Manusia tanpa bakat yang dipinggirkan. Diam di tengah keramaian tak tahu akan jadi apa aku
nantinya. Saat itu aku menyadari satu hal yang membuat waktu tiba- tiba serasa berhenti, aku
tidak memiliki bakat. Namun aku sadar menyerah bukanlah kunci untuk membuka pintu
bakatku yang masih terhalang dinding tebal yang disebut malas. Dari situ aku berusaha
mencoba segala hal di dunia ini untuk bisa menemukan bakatku. Walaupun aku tahu itu seperti
memindahkan matahari, tidak mungkin. Namun tidak ada pilihan selain berusaha, sebagai laki-
laki aku mulai dari sepak bola. Bagai burung gereja Setiap hari pulang sore untuk berlatih
hingga memantik api kemarahan orang tua yang berujung menjadi kurungan di rumah. Namun
sisi positifnya mungkin karena sering berlatih, saat itu untuk pertama kalinya aku merasa lebih
berkelas dari Bambang Pamungkas pemain sepak bola nasional terbaik kala itu. Aku langsung
mendaftar masuk tim inti sekolah dan menjalani latihan. Lalu apa yang terjadi? kini bukan
kupingku, tapi seluruh tubuhku meleleh entah karena marah atau malu semuanya tercampur
aduk. “Dasar bodoh yang benar dong ngumpannya”, “Woi yang bener nendangnya”, “Bisa gak
nggocek bola”, “Kalau gak bisa main bola mending keluar lapangan, ngrepotin tim aja”. Semua
kata itu dilontarkan hampir oleh semua anggota timku, seketika itu aku membenci pemain
idolaku Bambang Pamungkas, mungkin karena tak tahu pada siapa aku ingin melampiaskan
semua bubuk mesiu kotor dalam hatiku yang lagi-lagi tak jadi meledak. Aku seperti anak
penguin yang ditinggal oleh ayahnya dan tersesat entah kemana, tak berani berinteraksi dengan
orang lain karena tanpa bakat apa dayaku? Namun kejadian itu tak meruntuhkan niatku untuk
menghancurkan dinding yang menghalangi bakatku, disisi lain mungkin karena aku sangat
mengagumi sosok Jenderal Soedirman, salah satu pahlawan Indonesia yang tetap bergerilya
walau penyakit TBC terus menggerus tubuhnya. Jadi aku hanya berkata “Mungkin sepak bola
bukan bakatku”. Selanjutnya aku mencoba bulu tangkis karena dalam pikiranku sebagai orang
Indonesia harusnya aku bisa berjaya di olahraga ini. Aku mencoba bertanding dengan adik
kelasku dan apa yang terjadi? “Malu-maluin, masa kakak kelas kalah telak 2 set 21-7, mending
gak usah naik kelas”. Mungkin Tuhan sedang menguji kesabaranku sehingga lagi-lagi hanya
amarah dan rasa malu yang didapatkan. Kuingat kembali kisah Jenderalku dan kembali berkata
“Mungkin itu bukan bakatku”. Desaku dikelilingi sawah, dan untuk mengairi sawah itu
digunakan sungai kecil yang disebut ploen, disampingnya terdapat markas polisi dan koramil.

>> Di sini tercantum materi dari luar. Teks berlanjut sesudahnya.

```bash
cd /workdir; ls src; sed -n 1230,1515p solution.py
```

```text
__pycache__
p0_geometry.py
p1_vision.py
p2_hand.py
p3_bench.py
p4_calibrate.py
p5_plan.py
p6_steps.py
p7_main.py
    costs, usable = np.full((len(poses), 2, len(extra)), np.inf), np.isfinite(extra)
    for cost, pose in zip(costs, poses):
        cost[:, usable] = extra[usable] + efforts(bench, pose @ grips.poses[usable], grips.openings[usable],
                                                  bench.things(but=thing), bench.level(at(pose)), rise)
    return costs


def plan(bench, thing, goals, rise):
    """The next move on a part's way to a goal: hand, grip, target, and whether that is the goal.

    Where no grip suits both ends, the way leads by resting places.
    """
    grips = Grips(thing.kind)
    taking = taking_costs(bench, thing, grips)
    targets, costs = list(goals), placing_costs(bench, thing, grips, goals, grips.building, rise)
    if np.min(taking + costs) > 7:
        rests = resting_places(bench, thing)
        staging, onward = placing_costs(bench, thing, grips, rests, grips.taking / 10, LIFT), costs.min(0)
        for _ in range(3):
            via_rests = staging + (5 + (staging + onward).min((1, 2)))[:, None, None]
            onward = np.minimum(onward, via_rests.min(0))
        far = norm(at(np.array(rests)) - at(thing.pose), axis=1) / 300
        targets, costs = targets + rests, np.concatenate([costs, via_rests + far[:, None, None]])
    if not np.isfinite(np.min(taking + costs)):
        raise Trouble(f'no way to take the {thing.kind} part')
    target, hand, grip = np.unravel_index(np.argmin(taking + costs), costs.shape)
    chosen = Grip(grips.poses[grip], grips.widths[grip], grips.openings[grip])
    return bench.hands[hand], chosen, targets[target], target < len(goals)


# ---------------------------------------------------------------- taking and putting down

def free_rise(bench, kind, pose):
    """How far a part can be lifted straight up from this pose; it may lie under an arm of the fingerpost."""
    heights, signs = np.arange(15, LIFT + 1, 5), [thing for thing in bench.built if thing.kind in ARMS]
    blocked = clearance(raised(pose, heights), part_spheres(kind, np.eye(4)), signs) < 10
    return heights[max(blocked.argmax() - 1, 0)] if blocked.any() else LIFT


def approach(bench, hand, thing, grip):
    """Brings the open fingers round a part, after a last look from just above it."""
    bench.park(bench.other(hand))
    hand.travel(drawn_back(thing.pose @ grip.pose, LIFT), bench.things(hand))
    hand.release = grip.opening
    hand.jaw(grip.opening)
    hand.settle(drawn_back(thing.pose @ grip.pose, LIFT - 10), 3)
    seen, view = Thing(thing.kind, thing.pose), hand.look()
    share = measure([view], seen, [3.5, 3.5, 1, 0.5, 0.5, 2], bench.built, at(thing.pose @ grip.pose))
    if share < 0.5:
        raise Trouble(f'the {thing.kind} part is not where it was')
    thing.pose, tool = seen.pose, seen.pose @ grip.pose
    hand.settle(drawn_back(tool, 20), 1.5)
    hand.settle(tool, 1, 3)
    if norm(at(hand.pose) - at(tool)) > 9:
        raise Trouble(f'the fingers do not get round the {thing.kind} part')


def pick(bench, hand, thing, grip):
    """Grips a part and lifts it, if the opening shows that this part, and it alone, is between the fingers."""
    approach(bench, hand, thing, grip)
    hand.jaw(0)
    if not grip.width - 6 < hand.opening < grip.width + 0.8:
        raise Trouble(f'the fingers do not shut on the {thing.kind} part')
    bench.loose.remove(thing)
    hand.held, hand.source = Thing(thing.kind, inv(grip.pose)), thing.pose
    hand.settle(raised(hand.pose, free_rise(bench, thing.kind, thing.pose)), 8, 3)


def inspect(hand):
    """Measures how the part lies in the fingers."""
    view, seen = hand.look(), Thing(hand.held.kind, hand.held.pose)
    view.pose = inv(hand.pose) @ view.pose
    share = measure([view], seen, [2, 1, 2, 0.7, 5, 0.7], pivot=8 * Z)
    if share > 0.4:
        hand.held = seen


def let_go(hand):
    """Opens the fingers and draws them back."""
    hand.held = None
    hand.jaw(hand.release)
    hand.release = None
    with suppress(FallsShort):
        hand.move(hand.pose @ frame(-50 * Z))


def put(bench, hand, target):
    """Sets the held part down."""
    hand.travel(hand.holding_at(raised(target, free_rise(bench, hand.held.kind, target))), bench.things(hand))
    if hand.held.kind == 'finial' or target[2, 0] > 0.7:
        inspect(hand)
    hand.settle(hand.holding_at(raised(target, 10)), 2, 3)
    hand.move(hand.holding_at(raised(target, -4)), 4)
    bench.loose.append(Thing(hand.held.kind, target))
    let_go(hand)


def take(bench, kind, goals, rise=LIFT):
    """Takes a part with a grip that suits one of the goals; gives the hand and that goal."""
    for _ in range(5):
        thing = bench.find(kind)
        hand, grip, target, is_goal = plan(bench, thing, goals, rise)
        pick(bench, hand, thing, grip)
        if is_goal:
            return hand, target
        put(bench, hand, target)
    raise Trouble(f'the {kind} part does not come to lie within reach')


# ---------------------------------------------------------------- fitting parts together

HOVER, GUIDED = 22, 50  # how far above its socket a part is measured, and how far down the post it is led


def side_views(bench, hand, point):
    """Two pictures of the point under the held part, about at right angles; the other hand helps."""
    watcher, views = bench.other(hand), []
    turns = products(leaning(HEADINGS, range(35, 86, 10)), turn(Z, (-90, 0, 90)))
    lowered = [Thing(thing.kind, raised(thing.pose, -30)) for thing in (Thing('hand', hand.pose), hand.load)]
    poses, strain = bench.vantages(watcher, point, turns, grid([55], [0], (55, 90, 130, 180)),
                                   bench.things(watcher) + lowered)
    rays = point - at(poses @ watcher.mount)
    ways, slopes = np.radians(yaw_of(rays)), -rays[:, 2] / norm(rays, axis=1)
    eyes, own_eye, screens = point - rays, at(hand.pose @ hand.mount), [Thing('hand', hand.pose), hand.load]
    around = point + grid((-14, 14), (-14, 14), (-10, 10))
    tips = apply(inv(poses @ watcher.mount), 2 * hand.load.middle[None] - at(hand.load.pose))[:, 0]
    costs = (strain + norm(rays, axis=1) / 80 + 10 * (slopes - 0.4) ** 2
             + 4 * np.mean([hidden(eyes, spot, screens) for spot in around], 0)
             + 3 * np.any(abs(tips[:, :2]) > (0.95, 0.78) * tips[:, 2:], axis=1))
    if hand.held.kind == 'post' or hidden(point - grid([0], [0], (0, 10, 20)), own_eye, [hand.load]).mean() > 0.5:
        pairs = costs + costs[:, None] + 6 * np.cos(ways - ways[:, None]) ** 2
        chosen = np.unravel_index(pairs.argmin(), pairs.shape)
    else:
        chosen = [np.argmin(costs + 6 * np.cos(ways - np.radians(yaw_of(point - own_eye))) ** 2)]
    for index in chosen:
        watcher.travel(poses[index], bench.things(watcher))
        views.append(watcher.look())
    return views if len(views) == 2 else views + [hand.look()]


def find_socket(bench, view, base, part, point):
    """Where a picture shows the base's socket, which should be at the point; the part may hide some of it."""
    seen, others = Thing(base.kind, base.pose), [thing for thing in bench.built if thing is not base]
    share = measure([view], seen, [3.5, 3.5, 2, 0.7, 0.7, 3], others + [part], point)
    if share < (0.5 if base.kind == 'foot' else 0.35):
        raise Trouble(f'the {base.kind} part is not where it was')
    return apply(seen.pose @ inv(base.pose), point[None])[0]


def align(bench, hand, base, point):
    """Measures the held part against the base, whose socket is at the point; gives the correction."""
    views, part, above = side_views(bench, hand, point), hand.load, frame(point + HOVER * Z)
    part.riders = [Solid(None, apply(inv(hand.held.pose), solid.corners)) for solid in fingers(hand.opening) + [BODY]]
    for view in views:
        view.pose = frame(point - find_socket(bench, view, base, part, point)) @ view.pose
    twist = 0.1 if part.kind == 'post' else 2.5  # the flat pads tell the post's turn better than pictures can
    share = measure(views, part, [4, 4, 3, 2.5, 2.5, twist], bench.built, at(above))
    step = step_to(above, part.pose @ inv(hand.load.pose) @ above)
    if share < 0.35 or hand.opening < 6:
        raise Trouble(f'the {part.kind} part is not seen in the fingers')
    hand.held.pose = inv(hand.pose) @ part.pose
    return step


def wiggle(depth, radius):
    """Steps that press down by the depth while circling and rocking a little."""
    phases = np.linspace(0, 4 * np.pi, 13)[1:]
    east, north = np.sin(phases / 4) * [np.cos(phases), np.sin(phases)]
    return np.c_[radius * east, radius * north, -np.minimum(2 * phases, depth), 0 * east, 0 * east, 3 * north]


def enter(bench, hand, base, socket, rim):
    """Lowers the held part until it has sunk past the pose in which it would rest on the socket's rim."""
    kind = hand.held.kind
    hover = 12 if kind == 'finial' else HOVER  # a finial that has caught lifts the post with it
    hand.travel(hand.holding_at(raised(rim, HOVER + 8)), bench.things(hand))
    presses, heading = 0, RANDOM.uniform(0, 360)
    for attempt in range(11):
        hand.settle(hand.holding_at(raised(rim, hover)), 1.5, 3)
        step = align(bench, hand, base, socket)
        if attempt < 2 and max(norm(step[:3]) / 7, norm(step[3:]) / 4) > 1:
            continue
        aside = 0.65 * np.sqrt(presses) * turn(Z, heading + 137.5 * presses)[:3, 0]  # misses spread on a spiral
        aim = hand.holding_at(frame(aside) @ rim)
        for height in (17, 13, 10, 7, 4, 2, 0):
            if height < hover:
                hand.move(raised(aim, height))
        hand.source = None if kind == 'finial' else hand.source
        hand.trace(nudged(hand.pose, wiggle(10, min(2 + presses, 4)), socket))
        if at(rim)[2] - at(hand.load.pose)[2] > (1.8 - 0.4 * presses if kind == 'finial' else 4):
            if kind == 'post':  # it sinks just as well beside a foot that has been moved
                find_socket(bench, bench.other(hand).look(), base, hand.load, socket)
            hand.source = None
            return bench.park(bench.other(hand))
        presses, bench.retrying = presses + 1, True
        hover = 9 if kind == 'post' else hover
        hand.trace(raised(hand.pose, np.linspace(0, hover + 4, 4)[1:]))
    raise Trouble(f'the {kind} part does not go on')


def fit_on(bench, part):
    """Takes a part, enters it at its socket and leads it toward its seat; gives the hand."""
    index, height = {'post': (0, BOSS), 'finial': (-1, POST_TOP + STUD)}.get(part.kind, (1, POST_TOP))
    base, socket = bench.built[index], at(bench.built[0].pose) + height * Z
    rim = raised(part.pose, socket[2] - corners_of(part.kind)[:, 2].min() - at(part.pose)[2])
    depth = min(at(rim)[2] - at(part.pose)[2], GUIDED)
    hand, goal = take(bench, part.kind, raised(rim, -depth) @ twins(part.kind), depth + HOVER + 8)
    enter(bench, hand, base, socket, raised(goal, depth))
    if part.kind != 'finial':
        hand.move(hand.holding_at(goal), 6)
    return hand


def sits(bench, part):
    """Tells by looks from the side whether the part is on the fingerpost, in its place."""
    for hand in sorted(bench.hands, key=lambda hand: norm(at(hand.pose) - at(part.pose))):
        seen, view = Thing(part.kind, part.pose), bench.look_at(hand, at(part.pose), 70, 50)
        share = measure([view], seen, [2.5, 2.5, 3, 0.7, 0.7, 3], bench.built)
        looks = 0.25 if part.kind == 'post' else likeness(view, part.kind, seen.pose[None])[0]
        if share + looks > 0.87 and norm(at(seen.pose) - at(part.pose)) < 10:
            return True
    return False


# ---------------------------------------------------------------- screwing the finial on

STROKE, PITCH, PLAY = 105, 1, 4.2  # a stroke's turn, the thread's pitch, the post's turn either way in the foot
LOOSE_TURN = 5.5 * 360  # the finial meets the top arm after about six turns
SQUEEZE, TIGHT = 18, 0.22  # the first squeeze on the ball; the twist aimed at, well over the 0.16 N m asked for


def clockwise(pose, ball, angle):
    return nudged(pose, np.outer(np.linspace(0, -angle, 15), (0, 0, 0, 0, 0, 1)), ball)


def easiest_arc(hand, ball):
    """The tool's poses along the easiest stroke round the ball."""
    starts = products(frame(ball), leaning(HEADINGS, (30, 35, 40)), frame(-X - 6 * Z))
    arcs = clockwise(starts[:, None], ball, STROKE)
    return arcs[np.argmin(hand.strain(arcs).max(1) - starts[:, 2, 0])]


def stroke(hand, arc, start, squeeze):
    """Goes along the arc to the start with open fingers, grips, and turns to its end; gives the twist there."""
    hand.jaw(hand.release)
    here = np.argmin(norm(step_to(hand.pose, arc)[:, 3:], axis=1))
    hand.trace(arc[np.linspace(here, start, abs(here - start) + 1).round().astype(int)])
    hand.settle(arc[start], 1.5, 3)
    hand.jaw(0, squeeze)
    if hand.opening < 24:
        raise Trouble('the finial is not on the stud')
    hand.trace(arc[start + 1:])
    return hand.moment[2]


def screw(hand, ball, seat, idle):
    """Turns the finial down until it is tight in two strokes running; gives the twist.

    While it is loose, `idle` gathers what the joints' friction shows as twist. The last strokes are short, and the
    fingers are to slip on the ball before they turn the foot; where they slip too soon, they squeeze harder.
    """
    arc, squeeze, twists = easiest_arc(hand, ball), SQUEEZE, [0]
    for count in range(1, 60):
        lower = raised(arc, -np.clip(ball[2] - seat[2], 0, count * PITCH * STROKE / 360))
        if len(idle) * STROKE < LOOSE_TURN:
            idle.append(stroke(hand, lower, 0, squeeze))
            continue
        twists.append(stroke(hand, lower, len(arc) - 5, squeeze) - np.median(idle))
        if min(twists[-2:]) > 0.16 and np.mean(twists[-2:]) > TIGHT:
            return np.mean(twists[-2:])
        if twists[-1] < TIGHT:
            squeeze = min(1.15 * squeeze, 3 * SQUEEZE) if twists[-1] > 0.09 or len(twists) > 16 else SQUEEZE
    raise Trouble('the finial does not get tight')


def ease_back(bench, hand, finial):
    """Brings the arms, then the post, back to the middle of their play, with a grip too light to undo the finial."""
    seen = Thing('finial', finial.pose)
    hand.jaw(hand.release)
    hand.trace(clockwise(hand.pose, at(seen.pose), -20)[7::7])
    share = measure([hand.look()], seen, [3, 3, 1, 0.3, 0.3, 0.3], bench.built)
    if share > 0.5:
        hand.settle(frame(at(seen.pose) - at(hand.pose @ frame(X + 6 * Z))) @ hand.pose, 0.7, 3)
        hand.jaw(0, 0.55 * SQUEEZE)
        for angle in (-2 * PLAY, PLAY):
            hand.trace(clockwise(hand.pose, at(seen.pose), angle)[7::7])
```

Bersama temanku wawan aku berusaha membuktikan bahwa aku mempunya bakat dengan
berenang di ploen itu, aku mencoba berenang pertama dan apa yang terjadi? tidak disangka aku
justru terbawa derasnya arus ploen tersebut. “Asyhaduanlaa illahaillallah waashaduanna
muhammadarasulullah”. Entah berapa kali terus kuucapkan kalimat itu dengan lantang karena
saat itu yang ada di pikiranku hanya seseorang yang sebelum mati membaca syahadat akan
masuk surga. Seketika itu tanganku tertarik ke atas dan ketika seluruh tubuhku sampai
kepermukaan aku baru sadar anggota koramil menolongku. Kulihat di sampingku wajah
wawan pucat. Mungkin ia takut akan kena amarah anggota koramil, walaupun aku pun tahu
pasti dia sempat tertawa melihatku terseret arus. Untungnya anggota koramil itu hanya
menasihati kami, walaupun sampai saat ini kejadian itu bak harta karun yang tidak pernah kami
ceritakan, karena kami takut orang tua kami tidak akan lagi mengizinkan kami bermain.